The decision to make India her second home, and to open the cafe, has transformed Shivani’s life in ways she never imaged.

Though full of disorder and confusion, India is the place Shivani feels a connection with, a place where she discovers her humanity over and over again.

“People go to the city where I live to die because it is a holy city,” she said.

Seeing people on the street, near death, was something she wasn’t used to seeing. When she encountered an old woman, she felt like she had to help her.

With Sangeeta’s help, they washed the woman’s body, put clean clothes on her and covered her with a blanket so that she could die with a measure of dignity.

The experience with the old woman stayed with her and has fueled a desire to open a place for women, who are near death, who can no longer care for themselves and have no one to care for them, she said.

“My intentions are pure. If it happens, it does,” Shivani said.

India is intense and the three months Shivani spends in Sonora is time when she regroups, escapes from survival mode, and takes a break from pandemonium, she said.

“I love Sonora. I love this area,” she said. “I love going to Pinecrest Lake.”

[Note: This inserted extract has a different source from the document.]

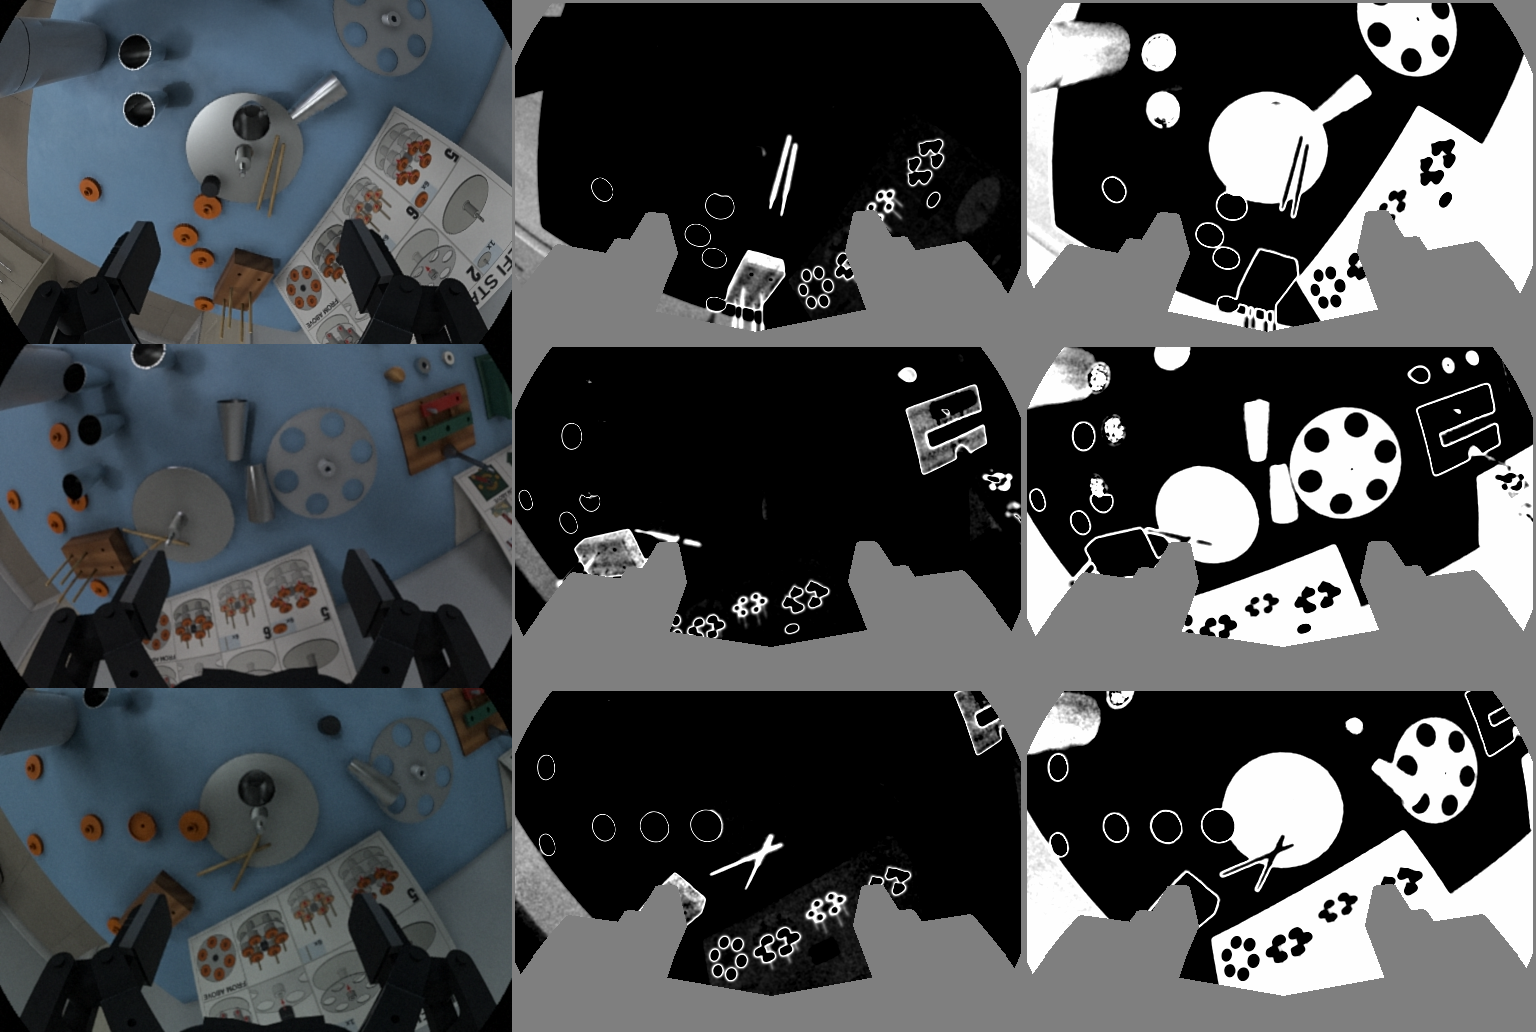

Leading her Monday night meditation, which she offers for free, is something she and her clients look forward to when she is back in the Mother Lode.

“Her creative visualizations are amazing,” said Tricia Lewis, of Sonora, who met Shivani seven years ago through the meditation class.

“She’s an extraordinary woman,” Lewis said. “I hope to know her for the rest of my life.”

Whether she is healing bodies in Sonora or touching lives in India, Shivani feels she has found her purpose in life.
 

“I believe there is one truth and many paths,” she said. “Find the courage to go forward — that’s what my life is all about now.”